Book Review

In the natural world, species evolve . . . or they die. The same genetic imperative operates in business.

This observation opens Charles H. Fine’s Clockspeed: Winning Industry Control in the Age of Temporary Advantage, which combines a metaphoric analysis of changing business climates with suggestions for survival. “Clockspeed” is Fine’s term for the rate of industrial evolution. “Clockspeed is to business genetics what life cycles are to human genetics,” he explains.

Fine, professor of management and director of the Technology Supply Chain Research Project at MIT’s Sloan School of Management, found inspiration for his book in that genetics-lab hero, the fruit fly. Because many fruit fly generations pass in a short time span, it has been our master teacher in the field of genetics. If we could just identify industrial equivalents to the fruit fly, Fine thought, we could gain comparable insights into the ‘genetic’ changes in business – that is, what would happen over ‘generations’.
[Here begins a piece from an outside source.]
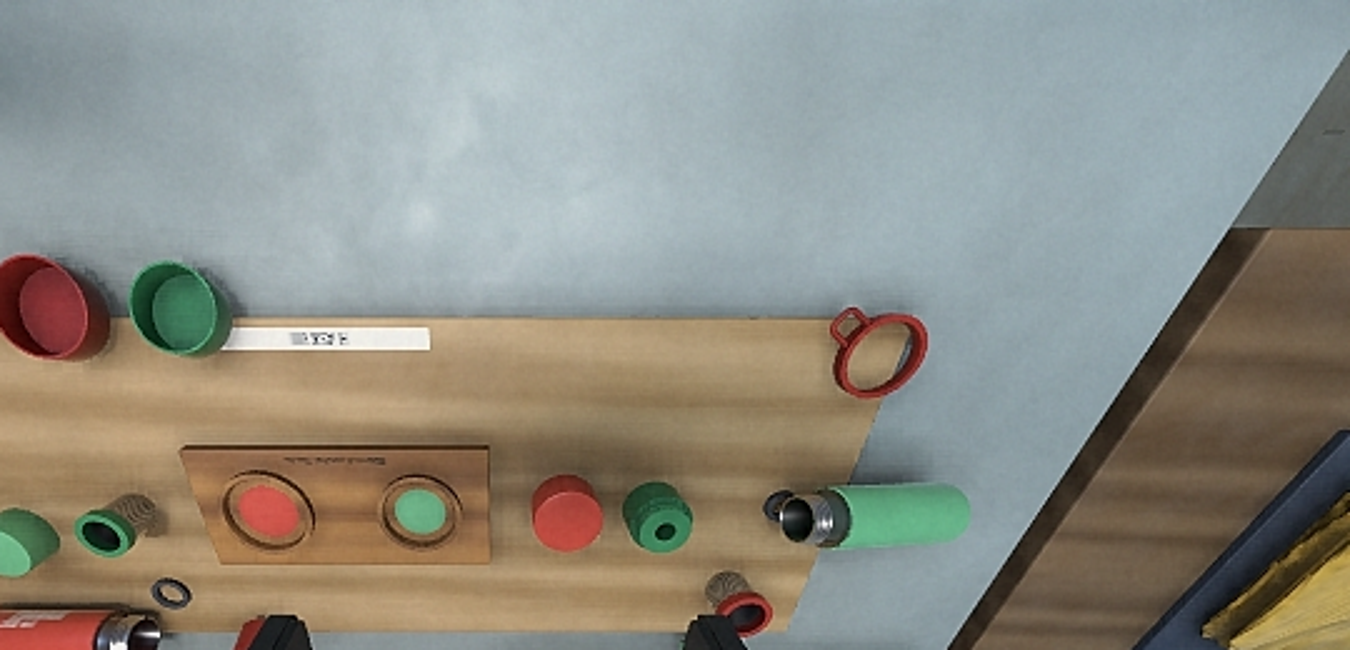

Fine’s metaphor – the dynamics of genetics and evolution hold true in business as they do in biology – works on many levels. Supply chains, for example, he likens to the protein chains of DNA. “By examining the ‘molecular’ structure of companies – their capability chains – business genetics helps us understand their mutation, evolution and eventual survival or demise,” he writes. For example, Chrysler Corp. undertook an in-depth study of its own value chain in the early 1990s. Beginning with the Jeep Grand Cherokee, it stepped up the chain, evaluating the source of the Jeep’s engine, its roller-lifter valve, the valve’s precision-machined metal castings and the casting clay used in the foundry. Chrysler was shocked to find that the supplier of this last crucial element was about to quit manufacturing casting clay and start making kitty litter instead! This evaluation of ‘molecular structure’ revealed what lay in Chrysler’s future, much the way genetic testing can inform a person of a potential health threat.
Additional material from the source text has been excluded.